Arvind Kejriwal, Delhi chief minister could not quite pull off the super-size image he built but he seems to have been rewarded by Delhi with Aam Aadmi Party (AAP) winning the prestigious Bawana by-election on August 28. The victory — the first good news for Kejriwal after the Punjab debacle and the subsequent defeat in the Delhi municipal elections saw him and his newbie party bite the dust — comes after he practically went back to the drawing board and scaled down his ambitions as a national contender to Prime Minister Narendra Modi.
The Bharatiya Janata Party's (BJP's) win in the municipal elections of Delhi ensured that Bawana became a make-or-break for AAP. Delhi, much like a patient lover who had given Kejriwal every chance, seemed to have decided that it was not a shared ardour; the capital was looking to cut loose.
So Kejriwal changed several things.
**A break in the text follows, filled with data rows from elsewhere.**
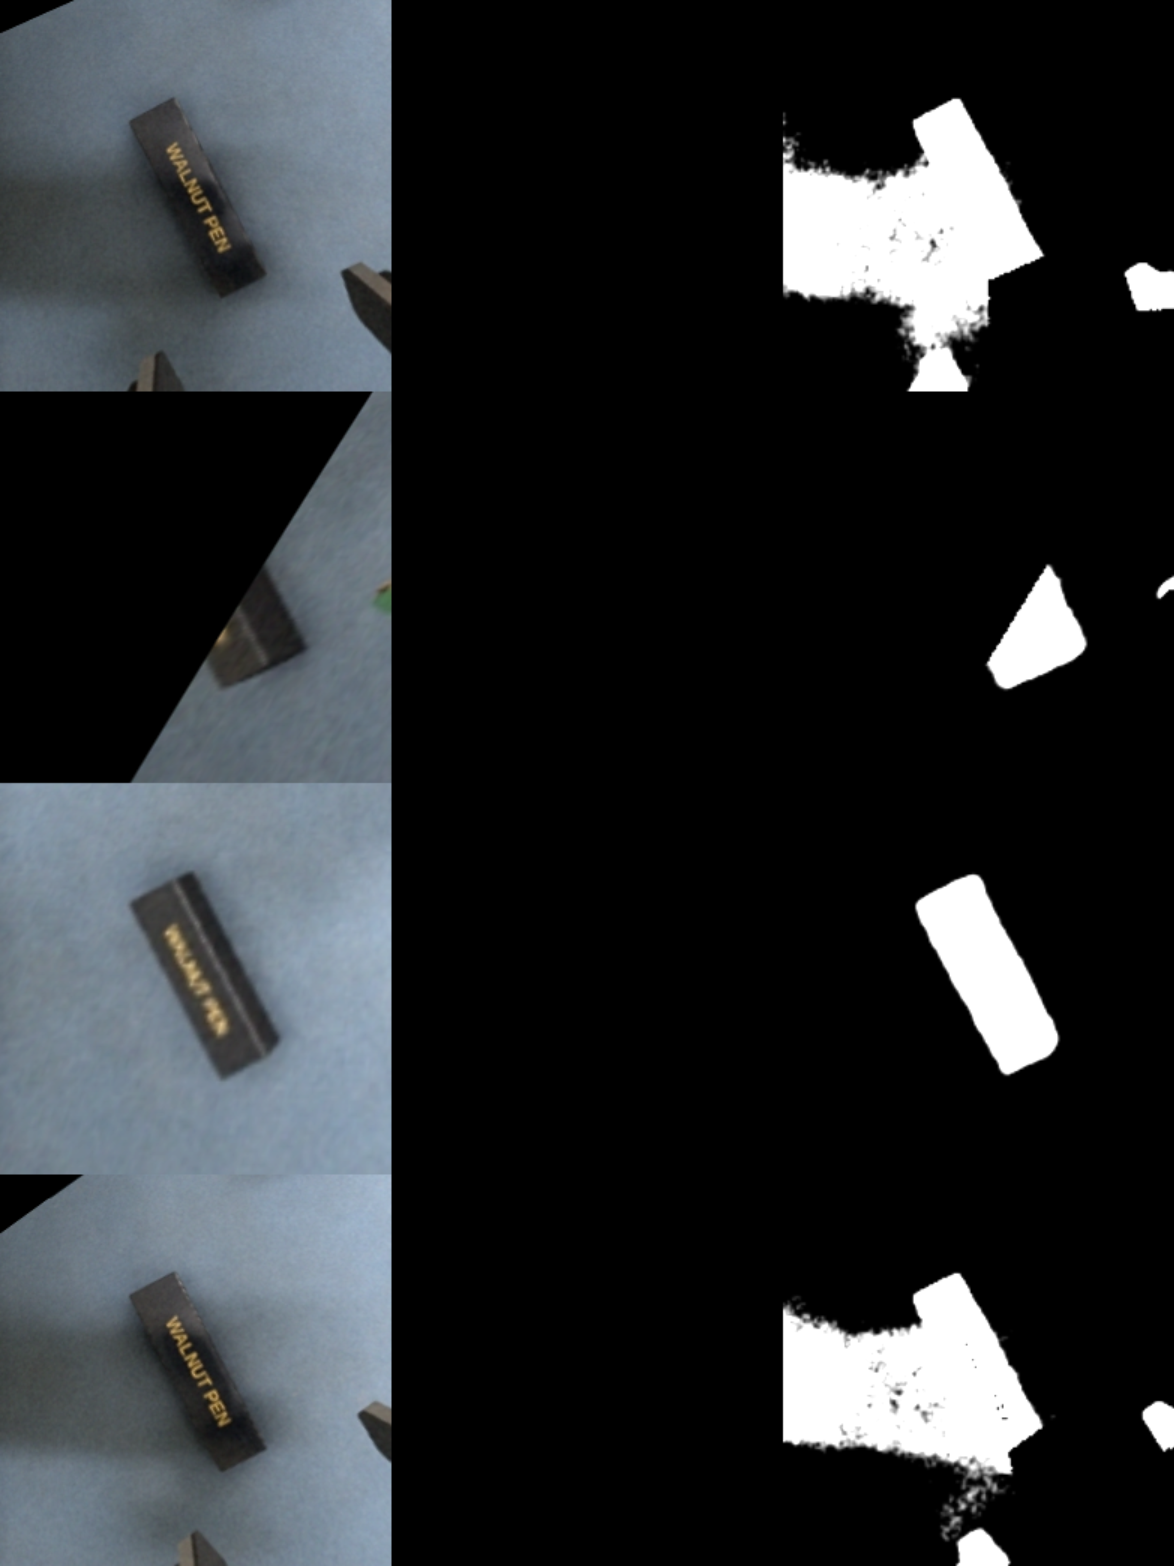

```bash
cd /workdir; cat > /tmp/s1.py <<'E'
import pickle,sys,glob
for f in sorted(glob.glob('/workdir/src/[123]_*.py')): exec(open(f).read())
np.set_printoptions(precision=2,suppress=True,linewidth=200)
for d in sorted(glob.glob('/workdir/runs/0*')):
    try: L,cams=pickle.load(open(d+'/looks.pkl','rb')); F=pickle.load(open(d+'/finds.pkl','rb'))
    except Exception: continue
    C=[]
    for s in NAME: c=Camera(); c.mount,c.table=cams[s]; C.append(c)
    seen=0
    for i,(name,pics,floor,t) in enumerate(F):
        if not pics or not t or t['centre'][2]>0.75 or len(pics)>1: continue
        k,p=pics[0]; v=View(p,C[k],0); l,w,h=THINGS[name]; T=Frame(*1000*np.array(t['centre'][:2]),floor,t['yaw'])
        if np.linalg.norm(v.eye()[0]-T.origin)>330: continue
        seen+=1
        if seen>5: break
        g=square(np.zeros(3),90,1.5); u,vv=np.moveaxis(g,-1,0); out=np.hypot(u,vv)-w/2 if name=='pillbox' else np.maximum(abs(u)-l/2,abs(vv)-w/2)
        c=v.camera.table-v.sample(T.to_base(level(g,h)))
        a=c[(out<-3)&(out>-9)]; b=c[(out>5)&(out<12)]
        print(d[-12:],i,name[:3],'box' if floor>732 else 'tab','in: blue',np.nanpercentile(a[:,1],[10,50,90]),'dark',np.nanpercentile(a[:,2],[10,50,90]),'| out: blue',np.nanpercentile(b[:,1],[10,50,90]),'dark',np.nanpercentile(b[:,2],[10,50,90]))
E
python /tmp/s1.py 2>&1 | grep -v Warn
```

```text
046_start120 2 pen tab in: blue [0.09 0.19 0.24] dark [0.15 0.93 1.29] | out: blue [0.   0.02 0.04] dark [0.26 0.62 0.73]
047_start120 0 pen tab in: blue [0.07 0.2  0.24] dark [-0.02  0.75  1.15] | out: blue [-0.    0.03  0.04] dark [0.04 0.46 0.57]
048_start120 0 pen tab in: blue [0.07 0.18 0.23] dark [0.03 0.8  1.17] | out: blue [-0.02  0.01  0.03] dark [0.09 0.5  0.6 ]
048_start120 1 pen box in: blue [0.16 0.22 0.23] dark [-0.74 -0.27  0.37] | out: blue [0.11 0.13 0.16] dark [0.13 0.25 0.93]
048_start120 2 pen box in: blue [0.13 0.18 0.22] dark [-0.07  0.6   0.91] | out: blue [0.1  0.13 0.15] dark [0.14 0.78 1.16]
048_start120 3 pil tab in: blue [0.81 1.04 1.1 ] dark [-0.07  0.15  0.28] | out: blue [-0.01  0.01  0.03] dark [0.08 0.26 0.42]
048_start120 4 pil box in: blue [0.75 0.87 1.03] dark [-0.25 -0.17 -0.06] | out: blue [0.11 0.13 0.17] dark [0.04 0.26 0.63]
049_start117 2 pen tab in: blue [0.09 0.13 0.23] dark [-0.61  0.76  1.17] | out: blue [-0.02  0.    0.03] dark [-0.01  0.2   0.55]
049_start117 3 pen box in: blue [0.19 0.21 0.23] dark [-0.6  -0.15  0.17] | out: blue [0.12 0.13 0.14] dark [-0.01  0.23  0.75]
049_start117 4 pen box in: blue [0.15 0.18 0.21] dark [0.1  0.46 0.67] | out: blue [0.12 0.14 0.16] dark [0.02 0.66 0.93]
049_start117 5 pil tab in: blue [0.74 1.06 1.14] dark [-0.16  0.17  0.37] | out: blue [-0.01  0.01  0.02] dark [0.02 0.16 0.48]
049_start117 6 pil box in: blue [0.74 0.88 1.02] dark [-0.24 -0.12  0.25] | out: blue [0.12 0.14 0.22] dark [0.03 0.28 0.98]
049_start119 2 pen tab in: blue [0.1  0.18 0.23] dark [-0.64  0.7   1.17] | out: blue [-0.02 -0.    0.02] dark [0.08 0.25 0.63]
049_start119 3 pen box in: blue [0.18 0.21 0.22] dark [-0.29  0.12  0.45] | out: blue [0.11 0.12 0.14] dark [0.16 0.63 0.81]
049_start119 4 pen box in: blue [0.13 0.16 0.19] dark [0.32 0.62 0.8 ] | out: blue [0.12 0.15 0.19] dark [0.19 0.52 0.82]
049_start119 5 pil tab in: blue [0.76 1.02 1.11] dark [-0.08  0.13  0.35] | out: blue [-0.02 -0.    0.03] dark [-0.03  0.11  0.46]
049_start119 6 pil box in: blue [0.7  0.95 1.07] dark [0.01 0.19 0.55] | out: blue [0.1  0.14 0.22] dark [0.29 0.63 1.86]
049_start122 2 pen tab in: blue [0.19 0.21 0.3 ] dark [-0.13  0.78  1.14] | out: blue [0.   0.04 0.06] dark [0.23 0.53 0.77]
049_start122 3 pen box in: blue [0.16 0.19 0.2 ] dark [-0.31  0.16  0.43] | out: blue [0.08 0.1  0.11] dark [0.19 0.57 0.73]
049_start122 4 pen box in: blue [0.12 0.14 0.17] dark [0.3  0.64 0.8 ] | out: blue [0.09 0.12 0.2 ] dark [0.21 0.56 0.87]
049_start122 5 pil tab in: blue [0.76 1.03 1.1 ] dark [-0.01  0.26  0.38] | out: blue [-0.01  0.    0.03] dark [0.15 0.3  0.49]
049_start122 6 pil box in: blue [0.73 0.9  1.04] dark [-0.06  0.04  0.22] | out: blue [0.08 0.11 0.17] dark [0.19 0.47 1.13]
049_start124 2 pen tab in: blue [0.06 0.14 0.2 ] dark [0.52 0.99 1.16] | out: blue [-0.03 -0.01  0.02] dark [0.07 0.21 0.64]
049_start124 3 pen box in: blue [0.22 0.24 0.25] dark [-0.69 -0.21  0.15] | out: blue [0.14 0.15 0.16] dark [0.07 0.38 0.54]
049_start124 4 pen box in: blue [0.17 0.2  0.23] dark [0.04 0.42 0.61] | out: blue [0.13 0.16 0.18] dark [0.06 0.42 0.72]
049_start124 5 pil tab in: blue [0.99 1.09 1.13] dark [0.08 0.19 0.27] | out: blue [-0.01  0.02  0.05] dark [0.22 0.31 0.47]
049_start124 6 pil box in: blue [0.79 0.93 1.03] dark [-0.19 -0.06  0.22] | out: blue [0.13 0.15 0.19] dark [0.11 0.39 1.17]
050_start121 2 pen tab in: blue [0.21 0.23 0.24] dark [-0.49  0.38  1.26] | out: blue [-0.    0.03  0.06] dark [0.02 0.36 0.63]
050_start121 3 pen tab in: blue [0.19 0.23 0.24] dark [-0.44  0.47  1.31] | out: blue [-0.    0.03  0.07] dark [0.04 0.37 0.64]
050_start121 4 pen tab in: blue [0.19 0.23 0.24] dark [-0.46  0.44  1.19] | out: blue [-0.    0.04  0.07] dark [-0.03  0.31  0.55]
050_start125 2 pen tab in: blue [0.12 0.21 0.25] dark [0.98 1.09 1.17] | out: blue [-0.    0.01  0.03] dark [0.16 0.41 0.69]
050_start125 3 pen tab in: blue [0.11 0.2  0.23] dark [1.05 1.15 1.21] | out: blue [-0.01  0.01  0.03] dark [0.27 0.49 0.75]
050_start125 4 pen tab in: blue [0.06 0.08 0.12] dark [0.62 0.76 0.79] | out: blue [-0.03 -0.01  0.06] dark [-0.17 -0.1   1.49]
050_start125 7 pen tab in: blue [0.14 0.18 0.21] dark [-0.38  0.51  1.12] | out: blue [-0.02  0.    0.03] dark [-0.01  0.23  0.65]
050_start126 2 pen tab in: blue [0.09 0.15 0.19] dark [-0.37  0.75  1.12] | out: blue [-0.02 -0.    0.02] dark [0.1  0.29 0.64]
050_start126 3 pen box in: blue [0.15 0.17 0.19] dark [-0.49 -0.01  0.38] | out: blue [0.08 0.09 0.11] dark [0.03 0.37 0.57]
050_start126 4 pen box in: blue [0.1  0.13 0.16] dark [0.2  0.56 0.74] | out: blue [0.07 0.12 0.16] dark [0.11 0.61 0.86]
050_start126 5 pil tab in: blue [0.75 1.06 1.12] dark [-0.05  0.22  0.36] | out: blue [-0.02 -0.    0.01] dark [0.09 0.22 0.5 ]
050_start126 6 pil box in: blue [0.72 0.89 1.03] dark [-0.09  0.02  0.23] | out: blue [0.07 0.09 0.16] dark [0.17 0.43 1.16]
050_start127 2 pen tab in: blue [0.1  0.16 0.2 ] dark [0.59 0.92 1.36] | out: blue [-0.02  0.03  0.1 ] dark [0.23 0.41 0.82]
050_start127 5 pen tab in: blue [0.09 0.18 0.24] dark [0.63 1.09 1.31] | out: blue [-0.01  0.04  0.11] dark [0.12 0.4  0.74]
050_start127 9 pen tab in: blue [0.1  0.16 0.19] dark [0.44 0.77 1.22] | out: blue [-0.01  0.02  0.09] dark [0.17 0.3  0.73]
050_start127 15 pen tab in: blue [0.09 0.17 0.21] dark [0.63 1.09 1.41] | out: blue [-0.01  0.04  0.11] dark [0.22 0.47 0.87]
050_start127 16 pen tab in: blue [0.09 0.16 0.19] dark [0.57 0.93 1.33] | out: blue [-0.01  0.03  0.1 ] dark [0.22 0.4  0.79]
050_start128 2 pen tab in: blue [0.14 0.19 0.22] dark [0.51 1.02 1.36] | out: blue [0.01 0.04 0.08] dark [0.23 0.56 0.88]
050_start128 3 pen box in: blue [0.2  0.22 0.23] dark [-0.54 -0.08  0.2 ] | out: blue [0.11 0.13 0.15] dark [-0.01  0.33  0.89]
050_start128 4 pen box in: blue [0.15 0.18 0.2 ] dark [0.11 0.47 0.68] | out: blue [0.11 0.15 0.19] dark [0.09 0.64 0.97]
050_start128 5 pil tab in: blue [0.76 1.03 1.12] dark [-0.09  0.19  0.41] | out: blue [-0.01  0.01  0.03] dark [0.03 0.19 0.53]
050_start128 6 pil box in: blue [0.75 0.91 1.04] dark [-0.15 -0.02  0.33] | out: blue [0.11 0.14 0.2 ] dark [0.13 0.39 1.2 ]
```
First, the inveterate Modi baiter who had once called the prime minister a "coward and a psychopath" on Twitter after his office and his chief secretary's office were raided by the CBI on December 15, 2015, went quiet on Twitter.
Post the Punjab loss and a lot of soul searching with some aides, including Preeti Sharma Menon who represents the party in Mumbai, Kejriwal stopped all political attacks as they were contributing to a completely "negative perception".
Despite the central government's serial provocations — the latest being the CBI raid on Delhi minister Satyendra Jain — Kejriwal kept mum.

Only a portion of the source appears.